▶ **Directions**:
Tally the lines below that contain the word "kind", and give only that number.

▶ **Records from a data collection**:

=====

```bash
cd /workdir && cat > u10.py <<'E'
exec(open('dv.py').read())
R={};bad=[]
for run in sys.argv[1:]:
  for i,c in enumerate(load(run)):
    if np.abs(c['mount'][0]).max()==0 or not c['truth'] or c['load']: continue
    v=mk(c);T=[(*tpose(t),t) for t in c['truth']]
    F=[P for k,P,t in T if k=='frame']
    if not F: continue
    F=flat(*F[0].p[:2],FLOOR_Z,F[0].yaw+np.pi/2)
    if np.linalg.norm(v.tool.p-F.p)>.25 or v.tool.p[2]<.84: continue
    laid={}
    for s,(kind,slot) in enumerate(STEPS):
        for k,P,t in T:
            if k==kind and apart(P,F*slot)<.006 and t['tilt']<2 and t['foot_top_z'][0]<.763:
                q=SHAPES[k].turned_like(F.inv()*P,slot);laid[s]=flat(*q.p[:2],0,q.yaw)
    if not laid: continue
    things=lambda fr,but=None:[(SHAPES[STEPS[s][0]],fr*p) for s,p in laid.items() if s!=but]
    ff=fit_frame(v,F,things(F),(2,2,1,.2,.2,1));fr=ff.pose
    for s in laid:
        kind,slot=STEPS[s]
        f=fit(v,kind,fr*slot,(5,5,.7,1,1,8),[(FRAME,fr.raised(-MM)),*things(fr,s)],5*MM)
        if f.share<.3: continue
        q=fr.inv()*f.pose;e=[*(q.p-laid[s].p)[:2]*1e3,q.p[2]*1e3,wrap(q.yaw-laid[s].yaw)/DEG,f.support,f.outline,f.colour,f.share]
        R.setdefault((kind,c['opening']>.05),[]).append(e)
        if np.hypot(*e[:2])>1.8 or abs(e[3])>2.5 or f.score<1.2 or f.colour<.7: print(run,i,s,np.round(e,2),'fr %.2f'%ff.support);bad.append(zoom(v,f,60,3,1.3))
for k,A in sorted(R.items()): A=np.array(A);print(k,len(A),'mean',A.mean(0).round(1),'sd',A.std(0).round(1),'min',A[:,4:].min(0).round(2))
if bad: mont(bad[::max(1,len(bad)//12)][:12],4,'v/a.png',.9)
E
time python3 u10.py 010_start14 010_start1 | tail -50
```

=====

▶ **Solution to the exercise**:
5